Did QE2 Cause the (Present) Recession?

Randall Forsyth of Barron’s asks this rather intriguing question:

While the Fed mulls more ambitious plans to tell the public how it will steer the economy in the future, perhaps the monetary authorities should reflect on the results of their recent efforts. As notes long-time Fed watcher Lacy Hunt of Hoisington Investment Management in Austin, Texas, the unintended consequences of its policies have all but superseded their professed aims. For instance, QE2—the Fed’s purchase of $600 billion of Treasury securities completed in June—caused the current slowdown instead of giving the economy a boost, he writes in Hoisington’s Quarterly Review and Outlook. Real disposable income was lower in August than in December, in part because of the jump in commodity costs. “While rising equity values helped a few consumers, inflation in necessities, such as food and fuel, decimated real incomes for the average family. Thus, the emergent cyclical weakness that lies ahead can be directly related to the unintended consequences of quantitative easing,” Hunt says.
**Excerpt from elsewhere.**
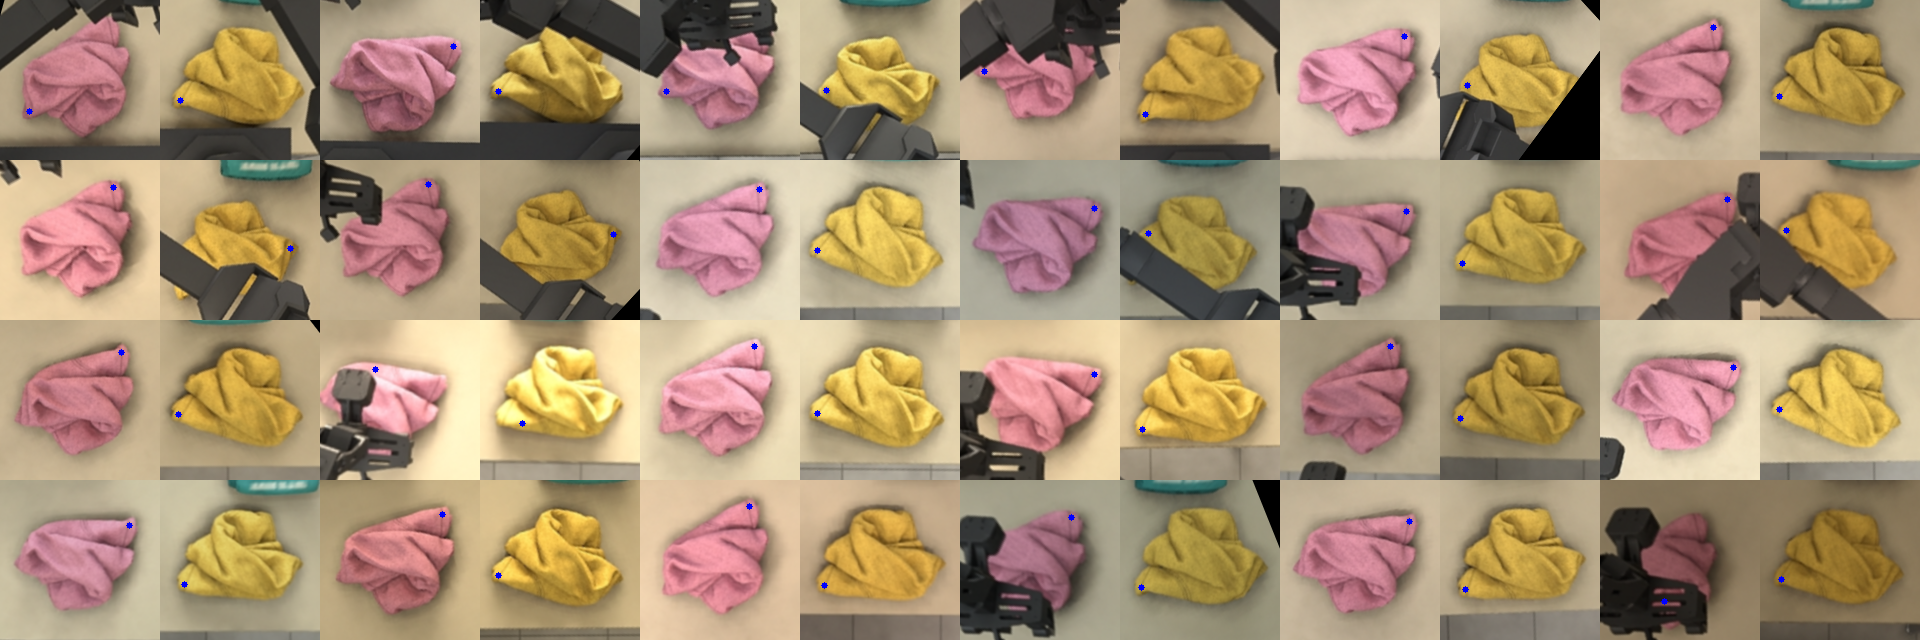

The Fed’s current policy of attempting to flatten the yield curve by buying long-term Treasury securities and offsetting it with sales of shorter-dated paper—Operation Twist 2.0, after a similar gambit in the early 1960s—also could backfire. The FOMC minutes said the policy was expected “to help make broader financial conditions more accommodative.” Translated from Fed speak, lower long-term rates will make borrowers more willing to borrow while lenders will be more eager to lend.

But, Hunt points out, ultra-low interest rates could have the opposite effect. To earn a profit, banks have to cover their costs, from payroll, overhead, taxes and “elevated” fees to the Federal Deposit Insurance Corp. Then they have to earn a spread to compensate for the risk the borrower could default. At very low interest rates, there aren’t enough basis points left to lend profitably. The historical precedent is Japan, where banks would rather buy government bonds than make loans . . .”

Pretty ugly stuff, and I fear all too accurate.